Grace Han named Landsman Career Development Chair in the Sciences

Grace Han, Assistant Professor of Chemistry, has been appointed the Landsman Career Development Chair in the Sciences. Lisa Lynch, Provost and Dorothy Hodgson, Dean of Arts and Sciences, noted that Han’s work as a “scholar, a teacher, and an advisor, makes [her] highly deserving of the Landsman Chair.”

Grace directs the Han Group at Brandeis. This lab, whose scientific inquiry focuses on light-matter interaction in various material systems that range from photo-switching molecules to inorganic 2D crystals.  Her team seeks to develop optically-controlled molecular switches for energy conversation and storage and optoelectronic applications.

Grace’s research has resulted in a project, “Optically-Controlled Functional Heat Storage Materials,” which was featured in Chemical and Engineering News upon being granted Brandeis SPROUT Awards in 2019 and again in 2020.  In this work, the Han Group developed materials that recycle waste heat from a running engine and warm up frozen oil upon triggering to facilitate car startups in northern climes.  The Han Group is currently developing the initial prototype for the device containing the functional energy material.

At Brandeis, Grace teaches “Inorganic Chemistry,” “Polymer and Inorganic Materials Chemistry,” and “Chemistry Colloquium.”  She is co-chair of the Graduate Student Admissions Committee and of the Departmental Colloquium Committee and is also a member of the Graduate Studies Committee. Grace has most recently co-authored articles for the Journal of the American Chemical Society, Chemistry of Materials, and ACS Nano.

The Landsman Chair was established in 2015 through a gift from Dr. Emanuel Landsman. The Landsman Chair reflects his deep commitment to nurturing rising young scientists.

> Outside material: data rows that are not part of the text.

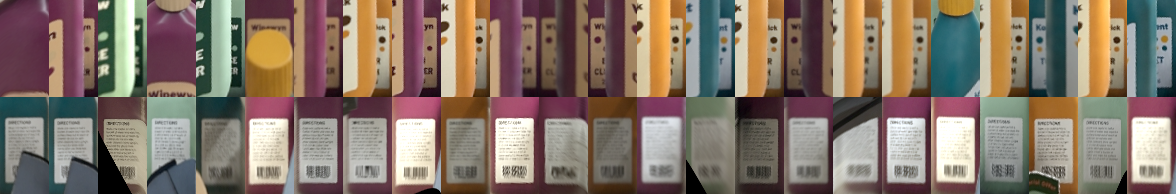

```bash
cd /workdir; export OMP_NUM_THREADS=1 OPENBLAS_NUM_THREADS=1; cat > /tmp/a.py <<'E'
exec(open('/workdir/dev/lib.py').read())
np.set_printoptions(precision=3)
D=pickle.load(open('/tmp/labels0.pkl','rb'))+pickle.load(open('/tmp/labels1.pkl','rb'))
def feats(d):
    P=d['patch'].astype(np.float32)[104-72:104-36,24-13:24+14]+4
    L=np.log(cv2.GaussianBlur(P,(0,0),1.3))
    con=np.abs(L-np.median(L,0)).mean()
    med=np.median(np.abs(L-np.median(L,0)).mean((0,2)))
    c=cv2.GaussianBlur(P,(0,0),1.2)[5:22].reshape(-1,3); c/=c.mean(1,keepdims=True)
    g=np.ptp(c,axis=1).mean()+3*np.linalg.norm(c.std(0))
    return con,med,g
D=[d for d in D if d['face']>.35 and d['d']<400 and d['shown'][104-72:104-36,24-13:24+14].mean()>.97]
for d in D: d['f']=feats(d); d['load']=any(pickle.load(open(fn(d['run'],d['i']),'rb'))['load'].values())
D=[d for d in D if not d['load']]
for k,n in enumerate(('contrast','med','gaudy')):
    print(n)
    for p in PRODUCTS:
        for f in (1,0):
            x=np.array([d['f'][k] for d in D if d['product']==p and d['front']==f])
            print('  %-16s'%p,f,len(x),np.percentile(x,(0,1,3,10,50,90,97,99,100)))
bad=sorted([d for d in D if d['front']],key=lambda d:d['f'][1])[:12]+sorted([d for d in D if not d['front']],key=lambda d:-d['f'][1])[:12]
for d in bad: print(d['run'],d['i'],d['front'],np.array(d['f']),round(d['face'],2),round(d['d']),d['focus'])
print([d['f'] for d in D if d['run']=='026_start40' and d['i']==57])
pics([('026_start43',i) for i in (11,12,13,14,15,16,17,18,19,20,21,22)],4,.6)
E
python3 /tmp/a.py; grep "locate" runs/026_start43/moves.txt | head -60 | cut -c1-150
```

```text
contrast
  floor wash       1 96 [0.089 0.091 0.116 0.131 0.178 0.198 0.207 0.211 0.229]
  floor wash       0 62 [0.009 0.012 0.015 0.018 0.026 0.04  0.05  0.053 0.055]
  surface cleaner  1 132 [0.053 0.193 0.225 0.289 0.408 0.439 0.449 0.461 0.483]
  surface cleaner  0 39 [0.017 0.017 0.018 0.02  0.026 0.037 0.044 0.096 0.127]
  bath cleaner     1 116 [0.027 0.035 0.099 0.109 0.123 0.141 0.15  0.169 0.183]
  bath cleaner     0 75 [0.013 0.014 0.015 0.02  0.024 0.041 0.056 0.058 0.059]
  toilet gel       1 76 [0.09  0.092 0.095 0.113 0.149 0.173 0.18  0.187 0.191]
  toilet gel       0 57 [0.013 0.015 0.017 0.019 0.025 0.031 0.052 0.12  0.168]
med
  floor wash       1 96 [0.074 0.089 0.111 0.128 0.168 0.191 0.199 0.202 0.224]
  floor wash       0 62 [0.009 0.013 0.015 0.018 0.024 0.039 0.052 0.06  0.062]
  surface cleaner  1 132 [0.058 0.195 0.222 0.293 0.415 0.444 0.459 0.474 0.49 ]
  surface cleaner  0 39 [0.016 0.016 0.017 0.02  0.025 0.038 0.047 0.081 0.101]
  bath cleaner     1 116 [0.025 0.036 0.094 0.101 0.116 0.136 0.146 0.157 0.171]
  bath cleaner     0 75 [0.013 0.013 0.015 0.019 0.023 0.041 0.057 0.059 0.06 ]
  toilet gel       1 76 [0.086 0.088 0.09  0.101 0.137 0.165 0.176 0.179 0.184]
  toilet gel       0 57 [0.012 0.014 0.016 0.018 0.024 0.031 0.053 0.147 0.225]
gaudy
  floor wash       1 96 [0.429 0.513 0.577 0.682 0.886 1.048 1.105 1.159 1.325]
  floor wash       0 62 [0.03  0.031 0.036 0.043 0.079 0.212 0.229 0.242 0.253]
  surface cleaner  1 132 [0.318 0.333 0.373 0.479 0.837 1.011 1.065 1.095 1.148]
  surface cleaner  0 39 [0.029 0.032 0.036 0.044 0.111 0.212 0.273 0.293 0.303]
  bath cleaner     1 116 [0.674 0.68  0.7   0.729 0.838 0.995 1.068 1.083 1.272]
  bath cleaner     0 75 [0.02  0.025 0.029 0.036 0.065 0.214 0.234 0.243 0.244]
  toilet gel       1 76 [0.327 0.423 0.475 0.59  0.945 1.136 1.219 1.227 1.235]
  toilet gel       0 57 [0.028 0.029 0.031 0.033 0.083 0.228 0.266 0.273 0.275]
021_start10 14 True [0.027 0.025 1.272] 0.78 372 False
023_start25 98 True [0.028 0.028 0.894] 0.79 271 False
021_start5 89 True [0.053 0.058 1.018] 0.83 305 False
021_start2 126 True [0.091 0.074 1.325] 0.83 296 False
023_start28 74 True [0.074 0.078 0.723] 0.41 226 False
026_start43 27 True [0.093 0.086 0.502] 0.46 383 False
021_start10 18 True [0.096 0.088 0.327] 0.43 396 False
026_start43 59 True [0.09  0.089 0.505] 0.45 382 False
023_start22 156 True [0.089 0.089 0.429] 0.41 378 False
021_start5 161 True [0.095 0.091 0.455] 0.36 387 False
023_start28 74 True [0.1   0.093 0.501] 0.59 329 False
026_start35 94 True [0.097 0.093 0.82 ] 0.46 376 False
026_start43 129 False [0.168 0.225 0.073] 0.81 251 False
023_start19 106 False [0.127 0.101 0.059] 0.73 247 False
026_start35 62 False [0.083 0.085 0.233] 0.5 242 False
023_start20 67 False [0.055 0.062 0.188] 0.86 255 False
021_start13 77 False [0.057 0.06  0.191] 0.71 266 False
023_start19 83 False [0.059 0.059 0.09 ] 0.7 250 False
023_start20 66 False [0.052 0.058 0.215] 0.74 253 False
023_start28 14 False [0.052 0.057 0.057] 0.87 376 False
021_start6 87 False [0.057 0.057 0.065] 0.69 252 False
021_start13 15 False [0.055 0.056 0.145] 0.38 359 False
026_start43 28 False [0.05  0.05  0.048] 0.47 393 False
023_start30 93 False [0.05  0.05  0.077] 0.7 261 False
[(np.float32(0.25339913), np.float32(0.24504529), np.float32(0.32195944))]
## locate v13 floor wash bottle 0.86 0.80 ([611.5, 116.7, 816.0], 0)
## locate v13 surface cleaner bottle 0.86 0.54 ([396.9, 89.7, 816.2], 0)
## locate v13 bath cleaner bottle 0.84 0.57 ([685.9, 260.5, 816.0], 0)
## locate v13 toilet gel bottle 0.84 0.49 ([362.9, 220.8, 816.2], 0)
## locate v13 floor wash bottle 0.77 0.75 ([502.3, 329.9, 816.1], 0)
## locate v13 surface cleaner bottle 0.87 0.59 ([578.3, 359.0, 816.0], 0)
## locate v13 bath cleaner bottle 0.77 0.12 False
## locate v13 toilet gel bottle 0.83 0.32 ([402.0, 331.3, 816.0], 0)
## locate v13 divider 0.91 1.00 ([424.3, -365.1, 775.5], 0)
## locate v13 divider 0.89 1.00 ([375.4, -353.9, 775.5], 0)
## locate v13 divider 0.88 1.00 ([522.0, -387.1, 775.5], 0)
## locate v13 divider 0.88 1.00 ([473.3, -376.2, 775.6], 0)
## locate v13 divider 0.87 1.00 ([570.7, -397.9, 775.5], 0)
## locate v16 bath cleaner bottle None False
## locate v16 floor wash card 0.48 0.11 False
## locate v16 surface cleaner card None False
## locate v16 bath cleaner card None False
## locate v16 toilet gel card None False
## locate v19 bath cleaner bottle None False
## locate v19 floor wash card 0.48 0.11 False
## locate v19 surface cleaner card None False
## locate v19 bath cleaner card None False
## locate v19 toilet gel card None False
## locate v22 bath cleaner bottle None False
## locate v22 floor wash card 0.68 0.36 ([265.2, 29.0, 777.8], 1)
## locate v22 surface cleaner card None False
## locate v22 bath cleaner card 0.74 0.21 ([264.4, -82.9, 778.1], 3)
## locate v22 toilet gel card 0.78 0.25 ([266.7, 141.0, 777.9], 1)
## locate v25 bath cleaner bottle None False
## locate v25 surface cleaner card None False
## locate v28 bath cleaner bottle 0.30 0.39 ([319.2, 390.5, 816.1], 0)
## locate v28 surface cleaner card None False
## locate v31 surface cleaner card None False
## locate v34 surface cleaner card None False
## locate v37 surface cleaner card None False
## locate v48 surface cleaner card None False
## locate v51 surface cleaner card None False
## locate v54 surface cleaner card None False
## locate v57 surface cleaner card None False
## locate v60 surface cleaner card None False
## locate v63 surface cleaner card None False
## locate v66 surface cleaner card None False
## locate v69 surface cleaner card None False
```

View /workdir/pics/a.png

Longtime supporters of the University, Manny and his wife, Sheila Landsman, also gifted the funds used to build the Landsman Research Facility. This is the structure that houses an 800 MHz magnetic resonance spectrometer. The 15,000-pound superconducting magnet is used by scientists to search for solutions to neurodegenerative diseases and cancer.  Dr. Landsman co-founded the American Power Conversion Corporation, served on the Brandeis University Science Advisory Council for many years, and was named a Brandeis Fellow in 2008.  The Landsmans’ grandson, Wiley Krishnaswamy, is a member of the Class of 2020.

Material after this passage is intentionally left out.